Today, it's possible (though unlikely) that goroutines may allocate beyond the hard heap goal.

Consider the following scenario:

1. A goroutine (G1) spins, making many large allocations in a loop.
2. The heap is small, or there isn't actually much mark work, so the mark phase is paced to start fairly late (let's say at 95 MiB for a 100 MiB heap goal).
3. G1 is forced to assist the GC, and in doing so accumulates a lot of credit relative to the heap size (let's say 30 MiB for a 100 MiB heap goal because it over-assists -- not unheard of).
4. Through background work and assists, nearly all the work in the GC is done, right on schedule.
5. Background GC goroutines try to terminate the mark phase, but something prevents them from doing so (e.g. runtime: ReadMemStats called in a loop may prevent GC #40459, or more work is found) many times (perhaps we get unlucky).
6. G1, having accumulated a bunch of credit, continues allocating in parallel during this period, unimpeded.
7. Very little time passes, but G1 successfully uses 16 MiB of its credit to generate 16 MiB of allocations, leading to a heap of 111 MiB before sweep.

We've now exceeded the hard heap goal, which is currently 1.1 * the heap goal (so 110 MiB in this example).

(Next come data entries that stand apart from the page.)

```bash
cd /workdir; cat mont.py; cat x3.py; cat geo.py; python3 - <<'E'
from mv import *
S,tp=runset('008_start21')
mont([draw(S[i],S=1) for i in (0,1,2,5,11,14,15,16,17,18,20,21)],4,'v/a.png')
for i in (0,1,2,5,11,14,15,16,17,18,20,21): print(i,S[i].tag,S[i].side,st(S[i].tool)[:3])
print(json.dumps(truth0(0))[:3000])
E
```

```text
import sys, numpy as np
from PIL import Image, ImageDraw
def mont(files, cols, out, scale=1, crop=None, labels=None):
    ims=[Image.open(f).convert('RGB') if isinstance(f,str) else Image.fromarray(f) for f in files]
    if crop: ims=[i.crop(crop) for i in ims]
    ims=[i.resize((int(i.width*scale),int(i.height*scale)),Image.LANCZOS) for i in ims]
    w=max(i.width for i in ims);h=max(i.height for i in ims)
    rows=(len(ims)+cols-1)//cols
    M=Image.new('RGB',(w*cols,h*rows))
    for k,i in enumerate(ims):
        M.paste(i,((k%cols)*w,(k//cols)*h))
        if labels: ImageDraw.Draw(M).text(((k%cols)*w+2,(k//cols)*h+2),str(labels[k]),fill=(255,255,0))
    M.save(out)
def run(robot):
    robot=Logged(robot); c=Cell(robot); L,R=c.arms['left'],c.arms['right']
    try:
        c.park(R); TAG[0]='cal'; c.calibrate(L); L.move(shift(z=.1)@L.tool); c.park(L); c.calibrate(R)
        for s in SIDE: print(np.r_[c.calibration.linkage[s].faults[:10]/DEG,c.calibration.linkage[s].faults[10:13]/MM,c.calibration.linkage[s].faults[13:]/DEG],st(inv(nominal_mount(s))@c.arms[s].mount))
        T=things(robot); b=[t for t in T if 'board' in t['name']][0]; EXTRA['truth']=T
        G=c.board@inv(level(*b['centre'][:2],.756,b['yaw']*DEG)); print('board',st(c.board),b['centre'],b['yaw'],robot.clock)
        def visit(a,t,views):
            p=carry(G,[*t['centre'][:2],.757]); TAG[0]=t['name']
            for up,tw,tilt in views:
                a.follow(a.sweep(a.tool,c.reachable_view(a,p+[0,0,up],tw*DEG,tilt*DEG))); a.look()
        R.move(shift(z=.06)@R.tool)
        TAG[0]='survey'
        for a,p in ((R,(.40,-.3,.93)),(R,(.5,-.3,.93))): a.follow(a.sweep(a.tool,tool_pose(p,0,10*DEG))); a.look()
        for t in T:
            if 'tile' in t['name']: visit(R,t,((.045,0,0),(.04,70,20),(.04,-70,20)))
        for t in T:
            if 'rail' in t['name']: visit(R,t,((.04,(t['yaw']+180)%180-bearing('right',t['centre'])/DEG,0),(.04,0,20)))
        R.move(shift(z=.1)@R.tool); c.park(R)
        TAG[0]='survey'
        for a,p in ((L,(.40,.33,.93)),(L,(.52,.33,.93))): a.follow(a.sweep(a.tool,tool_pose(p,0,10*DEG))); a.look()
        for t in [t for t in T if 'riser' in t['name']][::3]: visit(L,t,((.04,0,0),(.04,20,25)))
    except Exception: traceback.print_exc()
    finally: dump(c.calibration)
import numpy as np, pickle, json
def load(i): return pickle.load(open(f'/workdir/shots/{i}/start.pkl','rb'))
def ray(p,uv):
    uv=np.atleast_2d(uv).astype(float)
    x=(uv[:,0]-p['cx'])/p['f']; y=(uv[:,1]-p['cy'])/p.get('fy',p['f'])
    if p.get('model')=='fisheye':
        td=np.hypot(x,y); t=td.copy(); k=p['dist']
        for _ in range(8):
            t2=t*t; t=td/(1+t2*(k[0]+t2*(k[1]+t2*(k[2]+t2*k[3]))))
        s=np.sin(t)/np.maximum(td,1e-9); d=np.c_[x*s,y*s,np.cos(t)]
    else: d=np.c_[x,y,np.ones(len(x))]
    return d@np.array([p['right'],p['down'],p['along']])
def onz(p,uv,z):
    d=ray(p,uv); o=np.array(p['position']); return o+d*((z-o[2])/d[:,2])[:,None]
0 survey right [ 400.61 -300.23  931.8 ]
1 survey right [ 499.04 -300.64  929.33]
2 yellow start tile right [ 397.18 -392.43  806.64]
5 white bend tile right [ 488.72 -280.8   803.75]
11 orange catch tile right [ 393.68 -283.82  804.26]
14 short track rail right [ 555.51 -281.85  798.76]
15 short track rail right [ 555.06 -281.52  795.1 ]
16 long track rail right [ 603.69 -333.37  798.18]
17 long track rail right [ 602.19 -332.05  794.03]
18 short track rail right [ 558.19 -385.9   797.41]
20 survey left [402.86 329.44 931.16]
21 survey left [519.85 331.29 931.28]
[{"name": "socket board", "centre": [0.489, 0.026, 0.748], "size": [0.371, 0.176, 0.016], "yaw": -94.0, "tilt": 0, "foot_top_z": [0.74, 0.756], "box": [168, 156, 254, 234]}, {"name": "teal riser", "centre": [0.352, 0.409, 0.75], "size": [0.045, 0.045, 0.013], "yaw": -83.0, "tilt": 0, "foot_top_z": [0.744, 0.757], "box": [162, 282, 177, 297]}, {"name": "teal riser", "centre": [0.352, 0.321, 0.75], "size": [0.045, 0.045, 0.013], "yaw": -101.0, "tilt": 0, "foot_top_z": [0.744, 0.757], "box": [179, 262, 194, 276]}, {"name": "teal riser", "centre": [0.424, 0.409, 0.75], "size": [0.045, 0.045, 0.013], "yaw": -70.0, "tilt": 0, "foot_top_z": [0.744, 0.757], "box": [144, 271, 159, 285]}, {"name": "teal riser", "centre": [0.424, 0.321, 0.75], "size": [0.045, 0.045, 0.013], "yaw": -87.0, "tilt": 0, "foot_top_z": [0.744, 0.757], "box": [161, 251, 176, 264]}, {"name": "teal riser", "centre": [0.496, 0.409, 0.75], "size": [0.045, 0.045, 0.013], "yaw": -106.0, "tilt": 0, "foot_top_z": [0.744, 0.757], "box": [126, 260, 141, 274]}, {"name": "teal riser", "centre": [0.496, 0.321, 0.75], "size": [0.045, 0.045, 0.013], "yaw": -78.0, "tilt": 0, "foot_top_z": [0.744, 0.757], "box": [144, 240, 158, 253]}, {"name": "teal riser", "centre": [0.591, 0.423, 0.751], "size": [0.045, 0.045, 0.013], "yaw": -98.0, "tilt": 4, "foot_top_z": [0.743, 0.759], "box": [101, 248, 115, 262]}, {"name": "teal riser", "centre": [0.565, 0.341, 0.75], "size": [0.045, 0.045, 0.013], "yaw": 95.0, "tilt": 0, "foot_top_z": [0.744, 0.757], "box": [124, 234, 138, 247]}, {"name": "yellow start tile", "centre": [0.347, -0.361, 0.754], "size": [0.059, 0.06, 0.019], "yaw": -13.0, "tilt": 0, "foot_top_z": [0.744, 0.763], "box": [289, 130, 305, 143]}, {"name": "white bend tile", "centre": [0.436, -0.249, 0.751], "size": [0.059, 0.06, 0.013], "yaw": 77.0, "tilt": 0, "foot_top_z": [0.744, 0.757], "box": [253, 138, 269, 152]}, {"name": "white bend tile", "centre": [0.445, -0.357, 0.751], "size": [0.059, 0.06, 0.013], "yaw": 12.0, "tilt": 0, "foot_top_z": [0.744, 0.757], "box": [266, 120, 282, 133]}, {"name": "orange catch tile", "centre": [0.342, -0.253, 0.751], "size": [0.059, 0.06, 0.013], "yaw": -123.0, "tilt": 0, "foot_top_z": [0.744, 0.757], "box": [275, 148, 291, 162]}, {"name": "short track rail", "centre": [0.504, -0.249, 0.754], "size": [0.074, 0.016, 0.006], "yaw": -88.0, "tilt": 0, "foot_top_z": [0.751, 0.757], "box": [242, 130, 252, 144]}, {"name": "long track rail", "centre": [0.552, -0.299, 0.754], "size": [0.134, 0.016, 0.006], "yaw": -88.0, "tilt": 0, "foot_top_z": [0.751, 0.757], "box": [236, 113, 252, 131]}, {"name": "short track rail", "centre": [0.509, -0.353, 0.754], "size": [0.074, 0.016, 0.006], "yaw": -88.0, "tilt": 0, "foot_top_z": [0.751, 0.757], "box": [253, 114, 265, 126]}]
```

The fundamental problem here is that there is nothing to push back on G1 while the GC is nearly done, or after we've exceeded the soft goal. The assist credit system is the sole mechanism through which a goroutine may be blocked and forced to assist. If it still has credit, it won't even bother. This credit mechanism is not necessarily wrong, since it's what allows us to keep the assist cost down by amortizing it, but once we're in this regime where the most important thing is to finish the GC or we're in danger of exceeding the hard goal, it stands to reason that the goroutine should not be allowed to allocate. Doing so directly may have significant negative consequences, so a real solution here needs more thought.

With larger heaps this is even less likely to happen (because allocating fast enough is hard to do), but still possible.